Outside the walls of his historic Second Street factory and store, Charlie also oversees nearly 30 properties scattered throughout Franklin County under his company, Booe Properties.

From commercial spaces and residential apartments to candy factory and warehouses, Charlie stays in motion, handling the many problems that pop up and supervising every detail.

However, in rare moments of stillness, he visits his painting studio in his warehouse or spends time with his family at home or at the candy factory.

From business to painting, it’s the small things that he sees.

“Where you see a tree, I see the branches, the bark, the leaves — the whole picture and all of the details,” he says.

Painting provides an expression of art separate from the structured rhythm of his business life, he says.

“I consider myself more a custodian of it than owner,” he says of his business. “I’m just one guy in its history and, hopefully, it will have a long history past me.”

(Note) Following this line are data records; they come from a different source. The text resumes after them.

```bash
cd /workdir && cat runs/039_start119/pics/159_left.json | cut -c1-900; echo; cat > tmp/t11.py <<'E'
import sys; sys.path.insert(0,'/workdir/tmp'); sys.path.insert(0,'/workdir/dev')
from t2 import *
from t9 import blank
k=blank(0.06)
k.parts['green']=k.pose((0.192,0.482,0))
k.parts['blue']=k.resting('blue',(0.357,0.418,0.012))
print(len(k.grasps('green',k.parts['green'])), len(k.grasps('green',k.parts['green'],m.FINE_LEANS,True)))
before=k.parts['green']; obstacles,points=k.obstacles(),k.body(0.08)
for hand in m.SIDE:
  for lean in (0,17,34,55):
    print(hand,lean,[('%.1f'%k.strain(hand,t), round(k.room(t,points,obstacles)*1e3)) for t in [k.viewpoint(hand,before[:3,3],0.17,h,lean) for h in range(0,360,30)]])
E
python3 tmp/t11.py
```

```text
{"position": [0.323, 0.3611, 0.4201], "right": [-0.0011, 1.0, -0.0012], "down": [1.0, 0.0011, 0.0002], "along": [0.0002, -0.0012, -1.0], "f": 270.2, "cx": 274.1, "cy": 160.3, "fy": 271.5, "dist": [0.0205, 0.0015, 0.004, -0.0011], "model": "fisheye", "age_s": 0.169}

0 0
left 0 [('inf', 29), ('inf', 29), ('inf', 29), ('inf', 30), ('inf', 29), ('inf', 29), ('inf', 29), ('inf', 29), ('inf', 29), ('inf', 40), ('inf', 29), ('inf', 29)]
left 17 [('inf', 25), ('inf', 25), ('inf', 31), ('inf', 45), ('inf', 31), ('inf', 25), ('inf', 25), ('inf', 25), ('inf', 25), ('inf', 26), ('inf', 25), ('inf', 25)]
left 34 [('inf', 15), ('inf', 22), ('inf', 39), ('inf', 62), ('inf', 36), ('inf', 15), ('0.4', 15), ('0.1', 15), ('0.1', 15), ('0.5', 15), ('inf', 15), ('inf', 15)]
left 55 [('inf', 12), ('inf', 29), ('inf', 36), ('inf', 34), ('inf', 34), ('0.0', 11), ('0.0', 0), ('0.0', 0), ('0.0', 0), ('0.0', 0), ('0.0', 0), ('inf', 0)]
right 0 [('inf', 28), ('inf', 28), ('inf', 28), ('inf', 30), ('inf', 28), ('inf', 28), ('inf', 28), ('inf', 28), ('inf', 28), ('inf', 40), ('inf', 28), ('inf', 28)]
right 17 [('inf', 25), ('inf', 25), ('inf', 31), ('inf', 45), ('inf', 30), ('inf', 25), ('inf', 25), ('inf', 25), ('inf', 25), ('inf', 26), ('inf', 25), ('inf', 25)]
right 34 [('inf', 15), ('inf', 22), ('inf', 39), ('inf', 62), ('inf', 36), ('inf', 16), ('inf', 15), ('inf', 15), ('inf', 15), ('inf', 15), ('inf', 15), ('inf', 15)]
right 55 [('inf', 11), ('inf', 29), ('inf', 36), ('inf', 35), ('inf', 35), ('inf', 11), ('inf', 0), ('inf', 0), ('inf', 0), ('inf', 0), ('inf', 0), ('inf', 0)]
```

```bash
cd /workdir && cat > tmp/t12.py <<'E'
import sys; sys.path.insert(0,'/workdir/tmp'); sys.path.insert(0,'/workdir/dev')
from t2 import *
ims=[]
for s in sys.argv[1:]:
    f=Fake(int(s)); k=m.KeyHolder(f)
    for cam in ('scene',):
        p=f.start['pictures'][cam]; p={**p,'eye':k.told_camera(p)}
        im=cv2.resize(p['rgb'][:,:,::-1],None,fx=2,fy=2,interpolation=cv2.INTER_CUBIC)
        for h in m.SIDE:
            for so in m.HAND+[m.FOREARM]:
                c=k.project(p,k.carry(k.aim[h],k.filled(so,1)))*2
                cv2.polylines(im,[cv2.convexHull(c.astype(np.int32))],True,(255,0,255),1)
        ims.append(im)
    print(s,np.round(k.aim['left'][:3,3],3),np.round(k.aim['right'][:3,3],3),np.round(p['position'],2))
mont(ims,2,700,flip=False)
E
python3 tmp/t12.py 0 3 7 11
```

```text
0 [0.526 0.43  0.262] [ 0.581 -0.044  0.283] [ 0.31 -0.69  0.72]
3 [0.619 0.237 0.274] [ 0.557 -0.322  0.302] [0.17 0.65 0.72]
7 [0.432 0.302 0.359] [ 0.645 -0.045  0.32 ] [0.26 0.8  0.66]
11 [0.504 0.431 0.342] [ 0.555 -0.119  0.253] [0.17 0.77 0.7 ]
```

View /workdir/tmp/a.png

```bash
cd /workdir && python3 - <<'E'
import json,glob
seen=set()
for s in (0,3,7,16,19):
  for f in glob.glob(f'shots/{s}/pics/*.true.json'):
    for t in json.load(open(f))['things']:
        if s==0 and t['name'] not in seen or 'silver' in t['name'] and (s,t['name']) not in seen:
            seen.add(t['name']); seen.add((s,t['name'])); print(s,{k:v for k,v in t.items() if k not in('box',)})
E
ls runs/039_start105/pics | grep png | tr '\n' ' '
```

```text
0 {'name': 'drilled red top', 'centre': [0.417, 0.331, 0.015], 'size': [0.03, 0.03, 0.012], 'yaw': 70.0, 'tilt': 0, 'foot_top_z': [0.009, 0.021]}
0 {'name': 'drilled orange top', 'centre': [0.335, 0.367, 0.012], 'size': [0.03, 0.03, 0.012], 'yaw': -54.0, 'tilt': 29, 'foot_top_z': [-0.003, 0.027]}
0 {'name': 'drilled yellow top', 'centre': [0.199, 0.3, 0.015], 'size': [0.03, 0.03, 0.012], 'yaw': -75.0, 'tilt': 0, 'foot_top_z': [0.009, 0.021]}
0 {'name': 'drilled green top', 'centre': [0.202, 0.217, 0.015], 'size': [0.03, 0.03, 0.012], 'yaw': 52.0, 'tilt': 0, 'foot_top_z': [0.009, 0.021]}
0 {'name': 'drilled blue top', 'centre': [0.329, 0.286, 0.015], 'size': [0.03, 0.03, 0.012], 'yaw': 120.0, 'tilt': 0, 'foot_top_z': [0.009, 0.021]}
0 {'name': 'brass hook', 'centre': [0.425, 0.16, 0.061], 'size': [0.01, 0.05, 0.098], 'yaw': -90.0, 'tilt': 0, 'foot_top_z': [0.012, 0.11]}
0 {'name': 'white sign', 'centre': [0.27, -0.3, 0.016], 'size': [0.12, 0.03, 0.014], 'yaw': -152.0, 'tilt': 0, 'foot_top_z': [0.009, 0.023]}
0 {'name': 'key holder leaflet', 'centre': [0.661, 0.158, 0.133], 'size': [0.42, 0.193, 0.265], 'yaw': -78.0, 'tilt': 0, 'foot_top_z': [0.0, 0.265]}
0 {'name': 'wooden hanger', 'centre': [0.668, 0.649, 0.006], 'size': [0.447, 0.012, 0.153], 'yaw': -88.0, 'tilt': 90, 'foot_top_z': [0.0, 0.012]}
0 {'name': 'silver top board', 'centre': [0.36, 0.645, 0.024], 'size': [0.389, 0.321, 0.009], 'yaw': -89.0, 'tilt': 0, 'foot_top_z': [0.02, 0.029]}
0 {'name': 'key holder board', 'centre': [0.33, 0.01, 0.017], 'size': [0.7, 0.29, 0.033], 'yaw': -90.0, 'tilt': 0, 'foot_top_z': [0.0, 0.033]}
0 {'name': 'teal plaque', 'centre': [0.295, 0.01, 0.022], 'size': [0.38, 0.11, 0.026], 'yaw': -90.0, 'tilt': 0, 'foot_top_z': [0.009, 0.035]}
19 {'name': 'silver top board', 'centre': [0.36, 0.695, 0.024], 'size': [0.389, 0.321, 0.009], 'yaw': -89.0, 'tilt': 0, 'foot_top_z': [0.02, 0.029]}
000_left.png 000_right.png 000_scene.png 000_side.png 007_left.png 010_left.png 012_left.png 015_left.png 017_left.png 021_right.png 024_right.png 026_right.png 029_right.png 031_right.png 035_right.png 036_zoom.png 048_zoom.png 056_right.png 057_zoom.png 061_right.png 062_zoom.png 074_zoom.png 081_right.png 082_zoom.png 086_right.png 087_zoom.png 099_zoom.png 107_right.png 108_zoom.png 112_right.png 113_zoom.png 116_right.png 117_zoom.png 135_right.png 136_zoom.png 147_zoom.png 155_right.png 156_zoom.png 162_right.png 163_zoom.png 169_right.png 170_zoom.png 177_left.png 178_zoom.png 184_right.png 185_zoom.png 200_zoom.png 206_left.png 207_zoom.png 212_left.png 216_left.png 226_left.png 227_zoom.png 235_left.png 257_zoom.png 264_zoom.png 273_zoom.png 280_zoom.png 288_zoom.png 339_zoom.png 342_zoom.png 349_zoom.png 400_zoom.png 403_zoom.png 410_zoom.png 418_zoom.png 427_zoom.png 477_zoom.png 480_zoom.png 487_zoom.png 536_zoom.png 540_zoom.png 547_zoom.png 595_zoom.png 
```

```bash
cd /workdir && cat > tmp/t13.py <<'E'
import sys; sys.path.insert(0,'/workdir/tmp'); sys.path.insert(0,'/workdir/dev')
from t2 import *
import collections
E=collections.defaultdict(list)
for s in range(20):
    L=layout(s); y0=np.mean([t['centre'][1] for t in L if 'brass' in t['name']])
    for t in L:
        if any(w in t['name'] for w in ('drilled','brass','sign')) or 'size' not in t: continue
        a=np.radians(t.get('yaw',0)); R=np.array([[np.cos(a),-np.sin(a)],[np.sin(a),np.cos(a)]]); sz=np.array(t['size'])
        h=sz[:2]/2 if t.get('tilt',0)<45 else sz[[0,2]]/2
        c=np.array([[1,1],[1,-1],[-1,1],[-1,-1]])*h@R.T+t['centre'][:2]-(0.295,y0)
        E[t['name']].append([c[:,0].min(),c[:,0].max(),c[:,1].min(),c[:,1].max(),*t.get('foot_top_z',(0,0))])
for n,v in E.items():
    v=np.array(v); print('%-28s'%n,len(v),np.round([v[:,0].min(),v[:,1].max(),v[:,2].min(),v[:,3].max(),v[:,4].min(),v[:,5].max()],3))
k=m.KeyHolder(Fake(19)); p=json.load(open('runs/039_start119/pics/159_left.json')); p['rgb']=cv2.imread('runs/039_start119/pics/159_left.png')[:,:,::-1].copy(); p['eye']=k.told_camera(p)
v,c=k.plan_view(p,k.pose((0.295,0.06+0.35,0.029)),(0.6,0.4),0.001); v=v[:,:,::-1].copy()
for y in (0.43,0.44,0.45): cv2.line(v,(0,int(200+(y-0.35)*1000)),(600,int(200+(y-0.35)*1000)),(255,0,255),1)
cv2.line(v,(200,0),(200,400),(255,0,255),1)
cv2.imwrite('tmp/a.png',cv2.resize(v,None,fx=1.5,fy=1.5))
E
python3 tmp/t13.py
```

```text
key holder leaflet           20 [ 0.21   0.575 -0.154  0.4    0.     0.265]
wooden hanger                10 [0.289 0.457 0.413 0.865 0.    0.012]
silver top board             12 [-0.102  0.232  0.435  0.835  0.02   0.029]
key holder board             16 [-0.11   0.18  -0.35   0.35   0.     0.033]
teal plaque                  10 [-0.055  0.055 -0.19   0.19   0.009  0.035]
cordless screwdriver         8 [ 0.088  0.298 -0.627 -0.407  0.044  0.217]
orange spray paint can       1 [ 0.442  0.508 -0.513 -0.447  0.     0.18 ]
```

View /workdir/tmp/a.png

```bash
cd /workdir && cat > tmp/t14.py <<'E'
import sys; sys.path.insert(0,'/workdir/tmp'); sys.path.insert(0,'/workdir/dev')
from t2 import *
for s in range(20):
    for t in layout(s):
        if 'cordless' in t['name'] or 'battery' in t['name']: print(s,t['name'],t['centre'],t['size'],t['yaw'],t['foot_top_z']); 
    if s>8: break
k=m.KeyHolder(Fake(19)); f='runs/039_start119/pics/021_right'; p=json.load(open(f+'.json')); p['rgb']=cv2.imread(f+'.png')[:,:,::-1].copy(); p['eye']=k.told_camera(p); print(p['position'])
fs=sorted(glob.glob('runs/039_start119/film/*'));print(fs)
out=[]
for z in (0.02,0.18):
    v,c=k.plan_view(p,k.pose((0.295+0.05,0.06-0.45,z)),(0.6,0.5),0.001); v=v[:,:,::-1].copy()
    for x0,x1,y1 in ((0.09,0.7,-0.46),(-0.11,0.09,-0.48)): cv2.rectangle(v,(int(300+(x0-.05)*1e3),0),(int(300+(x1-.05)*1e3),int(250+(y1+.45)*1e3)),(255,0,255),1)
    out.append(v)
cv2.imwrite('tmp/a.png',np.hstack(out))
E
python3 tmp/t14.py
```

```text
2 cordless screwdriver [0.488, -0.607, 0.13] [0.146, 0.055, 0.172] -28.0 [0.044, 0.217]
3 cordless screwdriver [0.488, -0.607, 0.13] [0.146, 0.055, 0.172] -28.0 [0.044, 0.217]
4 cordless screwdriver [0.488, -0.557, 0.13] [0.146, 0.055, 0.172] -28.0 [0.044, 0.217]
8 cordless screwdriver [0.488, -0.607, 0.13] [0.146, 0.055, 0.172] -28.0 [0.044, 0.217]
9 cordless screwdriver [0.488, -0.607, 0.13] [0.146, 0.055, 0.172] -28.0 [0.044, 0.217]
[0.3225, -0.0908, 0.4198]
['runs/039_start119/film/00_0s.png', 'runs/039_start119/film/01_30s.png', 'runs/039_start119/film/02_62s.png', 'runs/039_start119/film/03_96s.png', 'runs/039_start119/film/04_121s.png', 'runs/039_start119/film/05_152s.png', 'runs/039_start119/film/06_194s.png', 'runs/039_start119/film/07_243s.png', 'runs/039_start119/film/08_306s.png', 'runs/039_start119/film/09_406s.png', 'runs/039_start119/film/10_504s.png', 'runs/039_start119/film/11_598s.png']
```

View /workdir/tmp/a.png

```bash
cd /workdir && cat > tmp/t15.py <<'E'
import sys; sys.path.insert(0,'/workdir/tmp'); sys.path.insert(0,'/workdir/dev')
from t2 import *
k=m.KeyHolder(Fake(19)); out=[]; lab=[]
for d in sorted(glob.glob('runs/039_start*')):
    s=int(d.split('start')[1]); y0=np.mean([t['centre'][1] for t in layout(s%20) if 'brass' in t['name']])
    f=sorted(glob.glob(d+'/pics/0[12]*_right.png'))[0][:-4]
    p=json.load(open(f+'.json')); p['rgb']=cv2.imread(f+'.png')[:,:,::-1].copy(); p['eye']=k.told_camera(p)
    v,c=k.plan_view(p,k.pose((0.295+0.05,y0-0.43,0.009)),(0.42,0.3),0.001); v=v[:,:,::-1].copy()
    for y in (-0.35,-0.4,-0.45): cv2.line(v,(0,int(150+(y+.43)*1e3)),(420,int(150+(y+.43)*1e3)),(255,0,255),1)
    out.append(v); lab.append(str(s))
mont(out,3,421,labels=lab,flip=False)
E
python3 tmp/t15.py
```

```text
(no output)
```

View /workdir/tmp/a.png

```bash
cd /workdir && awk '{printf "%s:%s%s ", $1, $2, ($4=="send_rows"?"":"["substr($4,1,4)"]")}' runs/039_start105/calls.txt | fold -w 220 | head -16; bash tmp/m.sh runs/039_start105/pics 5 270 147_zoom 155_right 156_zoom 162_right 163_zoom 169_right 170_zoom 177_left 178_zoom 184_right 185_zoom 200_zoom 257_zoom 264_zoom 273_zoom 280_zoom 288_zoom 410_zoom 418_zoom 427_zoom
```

At one of his several real estate properties, Charles traces a leak reported by a contractor to a faulty pipe.
Charles hands off a hose to Alex, his 15-year-old son, who attempts to keep a leak in check. Charles, who bought the candy factory from his father, hopes to keep the business in the family when he retires, but Alex is still unsure whether he will become the candy man.
"I'm constantly putting out fires. Every day is something unexpected," says Charles Booe (second from left), as he navigates workers packaging Buffalo Trace Bourbon Balls. Charles manages a real estate company as well and is on the way to repair a small heater for a tenant.
Joey Dickerson, an employee at Rebecca Ruth Candy, stacks ready-made boxes for collecting finished chocolates at the end of the assembly line. Each batch of bourbon balls takes about two hours to finish.
Charles, the third-generation owner of Rebecca Ruth Candy, crafts candy by hand in the factory same factory his grandmother founded.
A portrait of Ruth Hanly Booe sits in the museum portion of the Rebecca Ruth Candy Factory. Ruth, along with her best friend, Rebecca Gooch, started the candy store in 1919.
Inside his warehouse, Charles unpacks a pallet of almonds that will top Rebecca Ruth's bourbon balls. Charles often takes a hands-on approach to the business. "It's hard to find good help," he says. "Sometimes I've got to do the work myself. I don't mind."
Charles and his daughter Sara work after hours in the factory of Rebecca Ruth Candy to produce a batch of cherry-filled candies for a 90-year-old woman in Florida. With no written recipe, Booe reworked the mixture from memory. "I remember what it tasted like 40 years ago when my grandmother made them," he says.